パナソニックが半導体工場向けの新しい事業を展開
パナソニック環境エンジニアリング株式会社(以下、環境エンジ)は、世界中で急増する半導体や電子デバイス工場に向けて、新しい「排水処理・資源回収事業」をスタートしました。この事業では、金属の回収や排水処理に加え、半導体製造に必要な薬液の供給や、ガラス基板への銅めっきプロセスも網羅しています。
産業の変化と課題
近年、AI技術の進化に伴い、半導体や電子デバイスの生産が急速に拡大しています。新設工場や生産ラインの拡張が進む中、製造プロセスにおいては剥離液などの薬液の使用量が増え、その結果、排水処理や産業廃棄物の管理が大きな課題となっています。環境エンジは、こうした状況に対応するための技術革新を目指します。
排水処理と資源回収の新技術
環境エンジは、リチウムイオン電池や液晶パネル工場への供給で培った経験と独自の技術を活かして、新たに開発した技術を提供します。事業の中心は以下の2つのアプローチです:
1.
排水処理と金属回収: 化学物質を多く含む廃液から有価金属を効率的に回収する「ユニット型金属回収装置(RARELOOP)」を開発しました。この装置により、特に難処理廃液の処理が可能になります。
2.
薬液の供給: 環境に優しいレジスト剥離液を半導体の後工程向けに開発し、また、次世代の半導体パッケージとして期待されるガラス基板向けの銅めっきプロセスを確立しました。

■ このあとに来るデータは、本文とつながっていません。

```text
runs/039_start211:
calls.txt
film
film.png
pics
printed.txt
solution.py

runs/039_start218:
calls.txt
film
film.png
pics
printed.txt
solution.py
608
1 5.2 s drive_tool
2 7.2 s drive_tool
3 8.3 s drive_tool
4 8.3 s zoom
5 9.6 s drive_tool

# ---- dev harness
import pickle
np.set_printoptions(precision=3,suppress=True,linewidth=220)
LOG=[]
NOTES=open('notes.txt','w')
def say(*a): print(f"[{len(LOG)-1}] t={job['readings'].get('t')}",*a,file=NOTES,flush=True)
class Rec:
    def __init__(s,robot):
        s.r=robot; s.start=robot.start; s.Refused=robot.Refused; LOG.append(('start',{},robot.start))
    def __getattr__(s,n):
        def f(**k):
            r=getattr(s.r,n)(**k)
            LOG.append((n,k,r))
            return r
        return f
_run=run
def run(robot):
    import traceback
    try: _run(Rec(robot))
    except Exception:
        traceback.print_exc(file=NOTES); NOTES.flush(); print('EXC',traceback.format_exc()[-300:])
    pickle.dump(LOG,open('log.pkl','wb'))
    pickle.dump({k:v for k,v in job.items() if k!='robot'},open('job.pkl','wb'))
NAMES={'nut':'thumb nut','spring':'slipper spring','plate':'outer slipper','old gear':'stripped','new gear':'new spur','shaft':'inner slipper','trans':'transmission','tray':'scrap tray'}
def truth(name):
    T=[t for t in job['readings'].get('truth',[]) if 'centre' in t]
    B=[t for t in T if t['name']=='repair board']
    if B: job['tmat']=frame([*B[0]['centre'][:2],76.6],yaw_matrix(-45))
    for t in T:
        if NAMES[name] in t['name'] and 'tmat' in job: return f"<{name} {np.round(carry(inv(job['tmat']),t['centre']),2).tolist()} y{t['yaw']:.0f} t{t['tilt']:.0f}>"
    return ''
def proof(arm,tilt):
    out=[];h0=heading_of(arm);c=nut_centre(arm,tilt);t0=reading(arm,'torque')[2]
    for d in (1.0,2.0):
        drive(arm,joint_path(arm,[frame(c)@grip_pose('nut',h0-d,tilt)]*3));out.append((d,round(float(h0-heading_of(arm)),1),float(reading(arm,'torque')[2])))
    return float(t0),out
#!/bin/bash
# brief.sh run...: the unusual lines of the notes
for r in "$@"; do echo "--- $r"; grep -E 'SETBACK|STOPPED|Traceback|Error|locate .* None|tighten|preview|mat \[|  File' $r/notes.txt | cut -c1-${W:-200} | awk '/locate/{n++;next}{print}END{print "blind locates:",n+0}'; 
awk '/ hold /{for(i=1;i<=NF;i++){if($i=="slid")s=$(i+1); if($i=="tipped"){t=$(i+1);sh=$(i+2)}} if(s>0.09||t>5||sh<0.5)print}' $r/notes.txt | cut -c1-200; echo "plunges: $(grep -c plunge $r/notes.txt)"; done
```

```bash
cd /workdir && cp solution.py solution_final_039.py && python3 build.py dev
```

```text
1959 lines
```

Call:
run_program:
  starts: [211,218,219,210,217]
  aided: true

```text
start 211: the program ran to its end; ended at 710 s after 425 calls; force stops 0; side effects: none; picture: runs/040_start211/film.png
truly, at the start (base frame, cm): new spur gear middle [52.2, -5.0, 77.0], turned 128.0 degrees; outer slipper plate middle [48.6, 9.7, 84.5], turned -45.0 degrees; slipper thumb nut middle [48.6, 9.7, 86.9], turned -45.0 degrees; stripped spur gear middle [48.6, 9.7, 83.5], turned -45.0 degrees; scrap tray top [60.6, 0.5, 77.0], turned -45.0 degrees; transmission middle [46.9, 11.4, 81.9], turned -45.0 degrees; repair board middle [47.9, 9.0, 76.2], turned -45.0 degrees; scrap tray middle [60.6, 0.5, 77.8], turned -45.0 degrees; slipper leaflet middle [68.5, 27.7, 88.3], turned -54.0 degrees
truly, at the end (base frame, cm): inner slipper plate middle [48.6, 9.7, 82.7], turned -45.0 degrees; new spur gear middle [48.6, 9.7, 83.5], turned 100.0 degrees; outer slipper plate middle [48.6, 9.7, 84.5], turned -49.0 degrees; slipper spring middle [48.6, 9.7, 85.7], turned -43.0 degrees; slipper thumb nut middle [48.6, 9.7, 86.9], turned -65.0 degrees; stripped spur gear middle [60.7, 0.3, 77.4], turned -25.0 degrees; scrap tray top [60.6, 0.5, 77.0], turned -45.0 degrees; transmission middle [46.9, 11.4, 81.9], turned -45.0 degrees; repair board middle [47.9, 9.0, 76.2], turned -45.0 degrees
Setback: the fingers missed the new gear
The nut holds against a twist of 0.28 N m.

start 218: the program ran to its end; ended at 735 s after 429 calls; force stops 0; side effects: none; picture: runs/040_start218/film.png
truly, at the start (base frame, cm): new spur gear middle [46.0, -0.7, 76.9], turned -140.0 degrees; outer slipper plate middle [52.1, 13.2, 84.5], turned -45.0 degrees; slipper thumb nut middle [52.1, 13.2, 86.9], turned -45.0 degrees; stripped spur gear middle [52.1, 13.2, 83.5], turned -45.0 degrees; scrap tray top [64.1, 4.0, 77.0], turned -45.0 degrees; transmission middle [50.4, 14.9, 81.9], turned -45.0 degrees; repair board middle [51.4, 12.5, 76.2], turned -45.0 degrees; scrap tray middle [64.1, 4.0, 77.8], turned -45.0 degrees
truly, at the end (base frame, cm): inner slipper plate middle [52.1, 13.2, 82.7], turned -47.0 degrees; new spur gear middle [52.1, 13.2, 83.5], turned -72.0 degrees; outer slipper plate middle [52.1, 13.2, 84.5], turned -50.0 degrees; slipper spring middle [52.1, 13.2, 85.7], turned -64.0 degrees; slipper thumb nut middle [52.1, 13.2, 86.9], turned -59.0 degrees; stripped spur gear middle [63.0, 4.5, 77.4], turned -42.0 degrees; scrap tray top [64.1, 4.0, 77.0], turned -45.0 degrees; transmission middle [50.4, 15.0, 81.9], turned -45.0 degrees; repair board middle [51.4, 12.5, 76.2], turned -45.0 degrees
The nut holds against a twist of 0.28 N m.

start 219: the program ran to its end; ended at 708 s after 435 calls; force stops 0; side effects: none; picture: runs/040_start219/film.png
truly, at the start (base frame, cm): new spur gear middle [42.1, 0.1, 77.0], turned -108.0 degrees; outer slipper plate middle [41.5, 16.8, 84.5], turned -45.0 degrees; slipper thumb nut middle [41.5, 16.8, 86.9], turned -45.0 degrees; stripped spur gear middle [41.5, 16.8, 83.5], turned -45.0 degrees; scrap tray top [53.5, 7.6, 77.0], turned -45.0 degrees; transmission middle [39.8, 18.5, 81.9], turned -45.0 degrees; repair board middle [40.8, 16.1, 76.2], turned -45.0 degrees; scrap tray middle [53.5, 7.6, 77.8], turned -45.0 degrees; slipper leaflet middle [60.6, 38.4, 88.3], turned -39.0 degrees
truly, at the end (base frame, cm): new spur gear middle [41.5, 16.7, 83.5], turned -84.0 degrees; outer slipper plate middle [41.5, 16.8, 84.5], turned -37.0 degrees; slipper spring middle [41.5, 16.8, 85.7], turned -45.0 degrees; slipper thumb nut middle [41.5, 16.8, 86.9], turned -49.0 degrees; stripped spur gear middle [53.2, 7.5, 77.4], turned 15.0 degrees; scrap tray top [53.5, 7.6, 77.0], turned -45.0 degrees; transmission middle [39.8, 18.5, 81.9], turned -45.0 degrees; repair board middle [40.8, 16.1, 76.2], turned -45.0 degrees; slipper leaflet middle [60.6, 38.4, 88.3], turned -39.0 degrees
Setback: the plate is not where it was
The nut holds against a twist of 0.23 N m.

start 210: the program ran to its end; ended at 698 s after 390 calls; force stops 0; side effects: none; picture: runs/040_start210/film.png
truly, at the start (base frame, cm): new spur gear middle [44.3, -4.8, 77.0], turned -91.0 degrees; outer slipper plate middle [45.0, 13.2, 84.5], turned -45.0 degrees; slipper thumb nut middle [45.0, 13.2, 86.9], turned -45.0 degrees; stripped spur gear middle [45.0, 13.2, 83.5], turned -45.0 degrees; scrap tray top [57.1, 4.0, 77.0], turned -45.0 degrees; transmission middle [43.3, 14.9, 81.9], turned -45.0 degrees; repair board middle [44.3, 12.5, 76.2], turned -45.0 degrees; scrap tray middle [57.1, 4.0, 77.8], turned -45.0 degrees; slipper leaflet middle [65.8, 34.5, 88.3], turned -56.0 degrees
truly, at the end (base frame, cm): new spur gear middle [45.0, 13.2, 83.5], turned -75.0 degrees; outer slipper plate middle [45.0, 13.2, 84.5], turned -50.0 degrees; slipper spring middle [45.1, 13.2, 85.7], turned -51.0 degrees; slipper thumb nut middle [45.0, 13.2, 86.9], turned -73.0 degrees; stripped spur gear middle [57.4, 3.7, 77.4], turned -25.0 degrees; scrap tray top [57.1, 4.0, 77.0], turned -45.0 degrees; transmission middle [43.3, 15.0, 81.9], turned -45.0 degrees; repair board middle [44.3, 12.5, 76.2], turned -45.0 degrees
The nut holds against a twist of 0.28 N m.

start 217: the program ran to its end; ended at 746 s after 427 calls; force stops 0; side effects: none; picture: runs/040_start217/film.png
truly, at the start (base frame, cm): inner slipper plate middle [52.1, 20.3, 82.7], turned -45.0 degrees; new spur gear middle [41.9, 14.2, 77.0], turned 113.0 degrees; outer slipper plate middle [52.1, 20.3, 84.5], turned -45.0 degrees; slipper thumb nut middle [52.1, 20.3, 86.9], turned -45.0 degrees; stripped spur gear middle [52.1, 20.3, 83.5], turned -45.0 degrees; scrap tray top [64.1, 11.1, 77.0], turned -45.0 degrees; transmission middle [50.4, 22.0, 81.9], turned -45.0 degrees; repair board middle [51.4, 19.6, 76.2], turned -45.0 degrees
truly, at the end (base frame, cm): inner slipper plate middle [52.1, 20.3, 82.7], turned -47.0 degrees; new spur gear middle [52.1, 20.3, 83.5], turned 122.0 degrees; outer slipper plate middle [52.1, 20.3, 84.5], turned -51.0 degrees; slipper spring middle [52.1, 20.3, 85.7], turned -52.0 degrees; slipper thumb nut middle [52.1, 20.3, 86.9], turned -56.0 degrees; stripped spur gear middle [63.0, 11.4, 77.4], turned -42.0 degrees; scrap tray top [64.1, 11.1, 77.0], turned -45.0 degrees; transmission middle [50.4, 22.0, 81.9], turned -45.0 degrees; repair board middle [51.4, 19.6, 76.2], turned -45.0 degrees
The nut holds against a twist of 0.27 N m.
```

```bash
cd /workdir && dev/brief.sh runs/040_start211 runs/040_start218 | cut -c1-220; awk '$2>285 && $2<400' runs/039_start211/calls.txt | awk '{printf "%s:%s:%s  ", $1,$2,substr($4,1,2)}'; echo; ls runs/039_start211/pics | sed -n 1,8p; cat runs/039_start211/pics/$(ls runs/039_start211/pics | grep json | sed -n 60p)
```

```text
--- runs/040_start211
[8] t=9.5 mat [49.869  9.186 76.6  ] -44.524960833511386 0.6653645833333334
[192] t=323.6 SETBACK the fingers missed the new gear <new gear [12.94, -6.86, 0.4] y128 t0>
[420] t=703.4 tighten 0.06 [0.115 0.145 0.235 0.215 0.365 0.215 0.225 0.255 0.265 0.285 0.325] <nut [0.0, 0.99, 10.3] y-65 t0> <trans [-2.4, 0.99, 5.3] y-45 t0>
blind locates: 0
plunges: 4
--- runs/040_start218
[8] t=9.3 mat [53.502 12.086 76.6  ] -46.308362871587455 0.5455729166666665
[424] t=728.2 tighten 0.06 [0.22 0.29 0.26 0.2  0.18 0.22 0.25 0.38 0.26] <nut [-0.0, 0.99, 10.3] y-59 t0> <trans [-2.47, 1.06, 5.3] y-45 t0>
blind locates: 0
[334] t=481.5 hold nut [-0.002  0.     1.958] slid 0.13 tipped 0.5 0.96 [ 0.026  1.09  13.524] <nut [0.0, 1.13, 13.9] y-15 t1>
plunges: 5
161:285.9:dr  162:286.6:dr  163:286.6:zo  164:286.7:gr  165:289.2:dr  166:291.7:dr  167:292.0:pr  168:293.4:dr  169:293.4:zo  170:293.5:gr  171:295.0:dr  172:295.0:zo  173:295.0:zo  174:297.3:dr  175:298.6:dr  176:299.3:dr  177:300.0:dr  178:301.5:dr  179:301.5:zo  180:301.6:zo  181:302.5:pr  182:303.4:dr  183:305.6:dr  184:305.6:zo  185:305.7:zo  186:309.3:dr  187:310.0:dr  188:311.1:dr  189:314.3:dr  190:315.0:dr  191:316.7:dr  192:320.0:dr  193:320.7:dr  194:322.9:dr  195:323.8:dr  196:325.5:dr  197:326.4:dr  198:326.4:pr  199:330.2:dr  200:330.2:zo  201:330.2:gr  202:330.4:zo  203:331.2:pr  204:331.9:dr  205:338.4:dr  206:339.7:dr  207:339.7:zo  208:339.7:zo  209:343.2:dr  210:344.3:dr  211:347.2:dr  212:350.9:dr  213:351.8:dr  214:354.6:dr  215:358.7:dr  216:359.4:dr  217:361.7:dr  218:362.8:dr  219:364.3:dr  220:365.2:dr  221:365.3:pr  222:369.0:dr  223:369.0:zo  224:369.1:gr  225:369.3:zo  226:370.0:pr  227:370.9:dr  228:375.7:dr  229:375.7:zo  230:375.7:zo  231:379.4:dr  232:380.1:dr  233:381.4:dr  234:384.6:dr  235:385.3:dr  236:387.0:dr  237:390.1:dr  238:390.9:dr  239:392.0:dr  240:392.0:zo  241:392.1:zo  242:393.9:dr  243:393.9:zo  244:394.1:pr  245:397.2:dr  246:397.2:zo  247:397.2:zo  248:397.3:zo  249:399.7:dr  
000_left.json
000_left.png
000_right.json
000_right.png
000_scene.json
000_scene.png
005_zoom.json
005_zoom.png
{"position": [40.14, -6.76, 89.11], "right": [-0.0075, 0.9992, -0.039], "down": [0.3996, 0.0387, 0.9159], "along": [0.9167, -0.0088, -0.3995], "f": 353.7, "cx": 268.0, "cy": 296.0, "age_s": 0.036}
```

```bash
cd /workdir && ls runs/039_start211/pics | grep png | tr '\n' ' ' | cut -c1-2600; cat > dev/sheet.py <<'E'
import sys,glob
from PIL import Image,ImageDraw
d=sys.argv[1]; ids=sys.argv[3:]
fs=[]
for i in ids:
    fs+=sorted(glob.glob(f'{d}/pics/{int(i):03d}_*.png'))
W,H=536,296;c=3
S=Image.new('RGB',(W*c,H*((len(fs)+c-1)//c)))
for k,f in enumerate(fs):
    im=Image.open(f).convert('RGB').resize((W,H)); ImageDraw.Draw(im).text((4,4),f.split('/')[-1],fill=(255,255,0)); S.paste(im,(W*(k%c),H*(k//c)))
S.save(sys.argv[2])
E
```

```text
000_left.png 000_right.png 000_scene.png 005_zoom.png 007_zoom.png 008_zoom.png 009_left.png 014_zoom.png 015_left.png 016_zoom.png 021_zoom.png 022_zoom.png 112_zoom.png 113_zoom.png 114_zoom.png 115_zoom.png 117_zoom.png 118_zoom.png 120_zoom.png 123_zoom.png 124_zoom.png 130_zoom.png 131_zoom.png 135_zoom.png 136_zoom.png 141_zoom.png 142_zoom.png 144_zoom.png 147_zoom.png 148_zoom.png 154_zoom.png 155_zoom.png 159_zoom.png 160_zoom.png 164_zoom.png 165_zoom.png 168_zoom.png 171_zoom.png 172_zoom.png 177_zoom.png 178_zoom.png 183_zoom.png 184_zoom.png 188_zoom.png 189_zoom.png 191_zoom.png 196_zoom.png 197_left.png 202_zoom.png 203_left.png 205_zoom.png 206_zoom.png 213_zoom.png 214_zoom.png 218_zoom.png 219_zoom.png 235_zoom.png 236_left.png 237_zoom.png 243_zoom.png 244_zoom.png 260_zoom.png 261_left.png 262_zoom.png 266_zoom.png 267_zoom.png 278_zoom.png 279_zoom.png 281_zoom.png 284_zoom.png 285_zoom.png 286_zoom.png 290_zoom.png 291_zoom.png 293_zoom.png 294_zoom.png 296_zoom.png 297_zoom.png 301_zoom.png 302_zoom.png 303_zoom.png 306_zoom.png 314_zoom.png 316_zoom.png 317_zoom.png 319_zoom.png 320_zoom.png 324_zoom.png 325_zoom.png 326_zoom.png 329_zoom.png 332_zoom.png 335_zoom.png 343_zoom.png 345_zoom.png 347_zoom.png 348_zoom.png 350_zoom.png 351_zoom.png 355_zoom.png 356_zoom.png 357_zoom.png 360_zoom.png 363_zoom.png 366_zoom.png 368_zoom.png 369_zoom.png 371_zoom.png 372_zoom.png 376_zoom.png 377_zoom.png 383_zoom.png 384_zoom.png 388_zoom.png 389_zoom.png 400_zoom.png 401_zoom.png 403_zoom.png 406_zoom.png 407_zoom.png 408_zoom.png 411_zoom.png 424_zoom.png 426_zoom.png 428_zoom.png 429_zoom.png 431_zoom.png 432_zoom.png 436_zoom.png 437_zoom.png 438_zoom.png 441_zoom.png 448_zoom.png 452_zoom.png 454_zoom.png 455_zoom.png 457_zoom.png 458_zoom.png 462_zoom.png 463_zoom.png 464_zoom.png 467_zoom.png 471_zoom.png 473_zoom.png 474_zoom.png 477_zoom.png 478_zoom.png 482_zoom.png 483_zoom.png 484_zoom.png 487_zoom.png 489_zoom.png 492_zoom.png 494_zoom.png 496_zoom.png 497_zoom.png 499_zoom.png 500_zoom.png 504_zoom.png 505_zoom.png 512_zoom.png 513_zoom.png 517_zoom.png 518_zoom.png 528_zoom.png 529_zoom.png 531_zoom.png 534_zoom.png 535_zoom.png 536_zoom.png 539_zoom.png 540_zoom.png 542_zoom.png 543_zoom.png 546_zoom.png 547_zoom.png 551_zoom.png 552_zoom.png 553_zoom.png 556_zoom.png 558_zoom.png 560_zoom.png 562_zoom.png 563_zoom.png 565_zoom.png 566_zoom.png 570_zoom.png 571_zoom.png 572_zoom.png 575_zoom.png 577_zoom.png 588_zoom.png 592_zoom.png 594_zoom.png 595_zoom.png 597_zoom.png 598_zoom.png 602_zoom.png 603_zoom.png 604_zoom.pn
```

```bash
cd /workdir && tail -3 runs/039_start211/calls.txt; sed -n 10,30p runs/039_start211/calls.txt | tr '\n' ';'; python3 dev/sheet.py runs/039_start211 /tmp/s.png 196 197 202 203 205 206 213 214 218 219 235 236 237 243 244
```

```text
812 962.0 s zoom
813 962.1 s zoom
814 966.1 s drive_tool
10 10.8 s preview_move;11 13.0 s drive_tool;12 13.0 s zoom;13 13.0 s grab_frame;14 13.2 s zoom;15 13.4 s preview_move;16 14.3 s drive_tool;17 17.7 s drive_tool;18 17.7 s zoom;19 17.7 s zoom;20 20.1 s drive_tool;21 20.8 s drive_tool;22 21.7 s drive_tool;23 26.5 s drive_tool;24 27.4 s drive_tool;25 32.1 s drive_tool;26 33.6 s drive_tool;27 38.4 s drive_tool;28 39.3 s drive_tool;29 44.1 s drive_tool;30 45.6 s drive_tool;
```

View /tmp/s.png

これにより、均一な銅のめっきを実現し、その密着強度も向上させました。
環境への取り組み
環境エンジはこの新事業を通じて、半導体や電子デバイス分野での成長を目指し、資源循環の促進と環境負荷の軽減にコミットします。カーボンニュートラルやサーキュラーエコノミーの実現に向けて、多くの企業が持続可能性に注目する中で、環境エンジはその先駆者としての役割を果たします。
まとめ
この新しい「排水処理・資源回収事業」は、半導体や電子デバイス工場における環境問題を解決するための一助となるでしょう。パナソニック環境エンジニアリングが提供するソリューションは、産業界にとっての必要不可欠な要素となることが期待されます。最新技術と革新をもって、今後も持続可能な未来への道を切り拓いていくことでしょう。